Who Gets Your Cheese Dollars?
At this inflection point in the pandemic, it’s hard to predict where will we shop for cheese in 2021. Will we continue to buy online because it’s safe and easy, or from the big-box stores because it’s cheap? Or will we return to the small independent merchants who provide the service, selection and smiles we love? The demise of San Francisco’s Mission Cheese and Portland’s Cheese Bar made me anxious about what lies ahead. My recent conversation with Sarah Dvorak of Mission Cheese reminded me that, as consumers, we have to decide what we value. Low prices, selection, quality, knowledgeable service, convenience, personal safety…what matters most to you? I have edited our conversation for brevity.
How was business before the pandemic?
Dvorak: It was good. We showed every sign of having a good year, but I will say that the past four or five years have been challenging in terms of finding employees. People can’t afford to live in the Bay Area.
When the pandemic hit, how did you deal with it? Did you change your business strategy?

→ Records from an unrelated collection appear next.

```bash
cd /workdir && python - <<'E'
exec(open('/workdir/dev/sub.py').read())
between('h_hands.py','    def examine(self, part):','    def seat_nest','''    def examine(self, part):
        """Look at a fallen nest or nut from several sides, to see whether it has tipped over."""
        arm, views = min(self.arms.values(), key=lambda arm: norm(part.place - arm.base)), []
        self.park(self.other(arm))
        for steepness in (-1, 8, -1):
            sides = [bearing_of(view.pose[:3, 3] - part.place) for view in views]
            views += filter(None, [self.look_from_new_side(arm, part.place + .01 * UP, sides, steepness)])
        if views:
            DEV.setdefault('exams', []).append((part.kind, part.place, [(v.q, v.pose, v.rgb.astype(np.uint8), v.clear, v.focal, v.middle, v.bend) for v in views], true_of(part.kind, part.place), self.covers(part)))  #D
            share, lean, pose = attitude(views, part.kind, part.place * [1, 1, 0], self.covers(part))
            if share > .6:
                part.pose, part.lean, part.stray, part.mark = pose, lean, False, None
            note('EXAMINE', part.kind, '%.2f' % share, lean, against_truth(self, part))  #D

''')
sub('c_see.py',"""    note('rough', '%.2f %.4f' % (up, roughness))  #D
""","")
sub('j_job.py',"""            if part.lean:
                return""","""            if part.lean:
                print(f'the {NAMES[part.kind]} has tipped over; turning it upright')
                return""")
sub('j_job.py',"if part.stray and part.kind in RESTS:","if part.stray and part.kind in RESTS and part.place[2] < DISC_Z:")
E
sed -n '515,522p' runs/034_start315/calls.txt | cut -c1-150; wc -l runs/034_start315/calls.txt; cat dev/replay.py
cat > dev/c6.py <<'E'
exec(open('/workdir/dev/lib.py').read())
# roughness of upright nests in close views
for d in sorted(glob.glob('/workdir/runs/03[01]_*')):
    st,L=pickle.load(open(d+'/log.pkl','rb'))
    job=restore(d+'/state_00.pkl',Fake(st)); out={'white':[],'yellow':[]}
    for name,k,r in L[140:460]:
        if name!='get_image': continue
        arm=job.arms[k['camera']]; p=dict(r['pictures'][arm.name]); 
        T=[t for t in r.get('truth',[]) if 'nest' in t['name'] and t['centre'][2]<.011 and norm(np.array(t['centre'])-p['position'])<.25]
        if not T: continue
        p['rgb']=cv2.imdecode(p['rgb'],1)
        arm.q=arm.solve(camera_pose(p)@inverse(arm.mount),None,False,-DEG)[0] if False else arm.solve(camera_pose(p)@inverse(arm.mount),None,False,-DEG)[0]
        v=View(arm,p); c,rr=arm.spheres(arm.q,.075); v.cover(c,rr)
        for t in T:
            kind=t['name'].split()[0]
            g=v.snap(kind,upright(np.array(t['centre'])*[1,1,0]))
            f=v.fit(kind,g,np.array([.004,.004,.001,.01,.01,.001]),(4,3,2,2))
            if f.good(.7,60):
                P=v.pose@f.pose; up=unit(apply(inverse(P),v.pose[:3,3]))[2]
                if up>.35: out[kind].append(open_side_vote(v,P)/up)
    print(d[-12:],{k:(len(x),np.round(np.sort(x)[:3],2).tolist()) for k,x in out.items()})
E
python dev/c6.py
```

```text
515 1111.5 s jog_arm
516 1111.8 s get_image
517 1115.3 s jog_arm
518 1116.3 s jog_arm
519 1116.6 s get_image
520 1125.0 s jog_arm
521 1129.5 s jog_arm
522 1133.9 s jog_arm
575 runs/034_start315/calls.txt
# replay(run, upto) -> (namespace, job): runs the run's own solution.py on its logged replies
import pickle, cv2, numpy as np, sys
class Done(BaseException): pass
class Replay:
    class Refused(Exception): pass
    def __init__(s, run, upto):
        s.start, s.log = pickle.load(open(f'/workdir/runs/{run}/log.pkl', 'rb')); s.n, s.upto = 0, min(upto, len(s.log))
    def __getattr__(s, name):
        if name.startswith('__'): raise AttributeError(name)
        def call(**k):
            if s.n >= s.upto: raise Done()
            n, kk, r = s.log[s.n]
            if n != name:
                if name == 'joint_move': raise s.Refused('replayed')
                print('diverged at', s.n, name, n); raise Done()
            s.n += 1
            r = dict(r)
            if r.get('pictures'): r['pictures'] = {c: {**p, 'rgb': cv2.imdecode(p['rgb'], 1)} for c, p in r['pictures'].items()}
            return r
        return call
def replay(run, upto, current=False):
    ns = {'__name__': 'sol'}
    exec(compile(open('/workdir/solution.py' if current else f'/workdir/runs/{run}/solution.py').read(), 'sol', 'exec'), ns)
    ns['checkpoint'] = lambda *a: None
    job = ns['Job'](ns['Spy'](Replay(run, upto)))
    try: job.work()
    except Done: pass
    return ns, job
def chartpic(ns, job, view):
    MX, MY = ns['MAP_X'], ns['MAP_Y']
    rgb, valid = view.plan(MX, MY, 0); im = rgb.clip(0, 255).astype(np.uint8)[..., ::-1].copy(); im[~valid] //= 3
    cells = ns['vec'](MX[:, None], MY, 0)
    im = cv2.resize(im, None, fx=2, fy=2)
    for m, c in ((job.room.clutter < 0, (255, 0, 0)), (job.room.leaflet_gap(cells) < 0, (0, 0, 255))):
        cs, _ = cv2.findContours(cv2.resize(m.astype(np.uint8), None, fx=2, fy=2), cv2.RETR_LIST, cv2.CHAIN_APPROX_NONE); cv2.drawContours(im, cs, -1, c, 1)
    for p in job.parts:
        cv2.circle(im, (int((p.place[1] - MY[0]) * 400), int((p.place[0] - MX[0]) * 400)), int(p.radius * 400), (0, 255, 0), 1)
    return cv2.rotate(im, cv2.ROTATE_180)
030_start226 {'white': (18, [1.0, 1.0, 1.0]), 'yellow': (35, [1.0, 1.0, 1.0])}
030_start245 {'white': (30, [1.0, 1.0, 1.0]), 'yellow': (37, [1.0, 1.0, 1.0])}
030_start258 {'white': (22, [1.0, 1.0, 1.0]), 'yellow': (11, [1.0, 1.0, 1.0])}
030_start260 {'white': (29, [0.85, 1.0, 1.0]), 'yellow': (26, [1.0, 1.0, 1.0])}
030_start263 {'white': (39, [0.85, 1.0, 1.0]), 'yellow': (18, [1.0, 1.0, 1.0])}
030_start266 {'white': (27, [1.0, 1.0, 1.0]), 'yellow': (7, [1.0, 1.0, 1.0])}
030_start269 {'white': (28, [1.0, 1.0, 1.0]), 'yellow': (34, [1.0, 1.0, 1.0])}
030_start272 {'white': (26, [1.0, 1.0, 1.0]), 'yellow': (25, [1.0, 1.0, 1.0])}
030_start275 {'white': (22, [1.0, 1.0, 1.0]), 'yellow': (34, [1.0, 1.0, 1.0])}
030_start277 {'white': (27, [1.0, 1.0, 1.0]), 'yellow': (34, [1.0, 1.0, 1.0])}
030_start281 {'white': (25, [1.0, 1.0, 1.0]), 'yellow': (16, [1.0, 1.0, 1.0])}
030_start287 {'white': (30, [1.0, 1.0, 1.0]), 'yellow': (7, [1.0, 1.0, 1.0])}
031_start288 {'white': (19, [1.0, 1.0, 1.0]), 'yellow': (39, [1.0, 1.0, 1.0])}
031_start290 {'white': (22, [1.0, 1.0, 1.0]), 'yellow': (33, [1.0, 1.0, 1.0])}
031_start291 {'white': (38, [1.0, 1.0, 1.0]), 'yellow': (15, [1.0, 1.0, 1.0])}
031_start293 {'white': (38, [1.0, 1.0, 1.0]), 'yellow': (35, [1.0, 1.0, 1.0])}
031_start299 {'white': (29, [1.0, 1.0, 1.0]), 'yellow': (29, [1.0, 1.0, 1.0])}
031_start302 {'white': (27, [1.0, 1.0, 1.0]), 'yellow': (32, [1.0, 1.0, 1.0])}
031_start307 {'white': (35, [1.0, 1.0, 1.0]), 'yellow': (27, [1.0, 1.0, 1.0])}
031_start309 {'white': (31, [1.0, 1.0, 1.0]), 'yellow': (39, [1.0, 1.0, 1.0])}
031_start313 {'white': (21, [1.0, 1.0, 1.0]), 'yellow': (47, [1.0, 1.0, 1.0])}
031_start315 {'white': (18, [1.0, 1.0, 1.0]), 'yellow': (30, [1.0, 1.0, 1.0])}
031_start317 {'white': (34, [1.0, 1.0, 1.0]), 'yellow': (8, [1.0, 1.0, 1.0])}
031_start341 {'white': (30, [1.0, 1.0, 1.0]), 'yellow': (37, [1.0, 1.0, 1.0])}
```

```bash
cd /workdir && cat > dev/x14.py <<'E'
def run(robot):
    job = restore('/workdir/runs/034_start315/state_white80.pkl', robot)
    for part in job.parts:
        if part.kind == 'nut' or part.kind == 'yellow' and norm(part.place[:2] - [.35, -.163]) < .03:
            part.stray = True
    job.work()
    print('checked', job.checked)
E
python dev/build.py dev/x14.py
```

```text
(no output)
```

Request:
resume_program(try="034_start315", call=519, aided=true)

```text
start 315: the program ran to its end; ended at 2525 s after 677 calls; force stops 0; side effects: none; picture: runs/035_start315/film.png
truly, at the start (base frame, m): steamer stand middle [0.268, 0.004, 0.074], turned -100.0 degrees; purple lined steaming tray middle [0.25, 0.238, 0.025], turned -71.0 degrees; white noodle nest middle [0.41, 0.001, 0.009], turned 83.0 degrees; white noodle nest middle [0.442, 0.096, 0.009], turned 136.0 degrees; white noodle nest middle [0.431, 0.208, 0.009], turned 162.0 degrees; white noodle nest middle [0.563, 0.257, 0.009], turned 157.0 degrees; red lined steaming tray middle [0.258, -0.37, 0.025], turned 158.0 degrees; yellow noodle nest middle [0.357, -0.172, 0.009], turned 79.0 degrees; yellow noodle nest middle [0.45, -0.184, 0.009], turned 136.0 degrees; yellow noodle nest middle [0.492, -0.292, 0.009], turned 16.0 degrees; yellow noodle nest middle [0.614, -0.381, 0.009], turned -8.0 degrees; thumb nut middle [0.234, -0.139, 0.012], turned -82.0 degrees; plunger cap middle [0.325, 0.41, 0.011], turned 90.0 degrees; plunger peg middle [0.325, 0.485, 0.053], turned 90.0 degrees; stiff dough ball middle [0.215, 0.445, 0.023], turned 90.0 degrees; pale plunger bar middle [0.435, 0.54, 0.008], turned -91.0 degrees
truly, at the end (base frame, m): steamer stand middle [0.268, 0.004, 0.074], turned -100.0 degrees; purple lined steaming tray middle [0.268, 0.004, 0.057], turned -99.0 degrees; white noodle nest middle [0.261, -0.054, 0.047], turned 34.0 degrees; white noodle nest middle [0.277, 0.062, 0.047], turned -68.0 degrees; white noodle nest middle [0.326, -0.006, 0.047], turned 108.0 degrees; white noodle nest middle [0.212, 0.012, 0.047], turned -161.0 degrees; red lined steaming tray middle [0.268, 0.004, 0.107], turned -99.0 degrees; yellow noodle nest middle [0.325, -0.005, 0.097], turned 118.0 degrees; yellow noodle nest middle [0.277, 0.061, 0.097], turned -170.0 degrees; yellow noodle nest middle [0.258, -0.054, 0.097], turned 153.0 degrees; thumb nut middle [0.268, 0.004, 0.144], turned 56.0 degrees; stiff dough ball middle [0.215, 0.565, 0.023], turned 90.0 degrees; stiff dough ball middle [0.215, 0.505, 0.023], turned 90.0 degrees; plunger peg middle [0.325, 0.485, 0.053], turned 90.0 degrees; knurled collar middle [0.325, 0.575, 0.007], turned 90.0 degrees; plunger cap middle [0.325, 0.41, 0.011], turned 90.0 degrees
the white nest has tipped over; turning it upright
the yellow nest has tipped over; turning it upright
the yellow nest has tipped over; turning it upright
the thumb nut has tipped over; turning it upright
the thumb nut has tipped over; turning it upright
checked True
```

So many times! When I knew the city was going into lockdown, I put everyone on temporary layoff, put everything I could on the website and became a one-woman delivery machine. But I burnt out and couldn’t keep up. When the city said we could have outdoor dining, we put a few tables out. Slowly more people felt like coming out, and the delivery orders died off. I brought some employees back, but others had already moved away or couldn’t come back because of childcare. And it was hard to get people to come back until that $600 a week went away. They could stay home, make money and feel safe.
As it got colder, we felt the winds changing again. We planned to have our last day of outdoor dining on November 12, but I knew that would be our last day of dining at Mission Cheese. We were heading into winter, our slowest time, and watching our bank account go down. We’ve always prided ourselves on making sure everybody gets paid. I never wanted to be one of those places that employees find shut with the doors locked.
When the pandemic is history, do you think a similar concept could work again in San Francisco?
Totally. It’s the most heartbreaking thing to not have anyone carry it forward. I’ve always wanted someone to reap the benefits of the work that went into the space and the brand, all the scrappy stuff you do in the beginning to give a space good mojo and build up great reviews. It’s sad to me that that is just going away. I definitely feel like Mission Cheese is a model that can work. One hundred percent. It did work, and it does work, but not in a pandemic.
You really helped champion some new American cheese producers. Can you name a few that you really love and think more people show know about?
Locally, two producers that we’ve watched evolve and come to a point where they’re just stellar are Valley Ford Cheese and Tomales Farmstead. Valley Ford’s Estero Gold Reserve is remarkable cheese, I think—and for the price! And Tomales Farmstead’s Kenne is now definitely a go-to ooey-gooey goat’s milk cheese. It’s “La Tur good,” for sure. Four Fat Fowl’s St. Stephen: that cheese makes me so happy. It’s impossible not to love. Boxcarr continues to make amazing soft-ripened cheese at a really great price. And Jacobs & Brichford makes two of my favorites: Ameribella and Everton.
Over your decade in business, what changes did you note in the American artisan cheese world?
It was a really exciting time in American cheese when we opened. There were new cheesemakers all the time. But then it hit a peak and they started closing: Gypsy Cheese, Pug’s Leap, Bleating Heart, Barinaga. There’s a lot of stress around labor.
The pandemic worries me because everyone has fallen into these purchasing behaviors of Costco and Instacart and commodity Cheddar. I don’t know how to fix that. I speak to people about why it’s important to support smaller domestic producers, but it’s expensive. No one is asking people who are struggling to buy artisan cheese at $30 a pound, but I watch people with Teslas drive into Costco and that’s hard for me. We need those people to lead the charge and help our local producers get to a place where they can scale and be competitive on price. Maybe the pandemic will bring this about. Maybe people will say: I need to support these places if I want them to exist. Mission Cheese is closing now and orders are flooding in. And I’m thinking: Where were you? Why do we have to be faced with closure for people to care?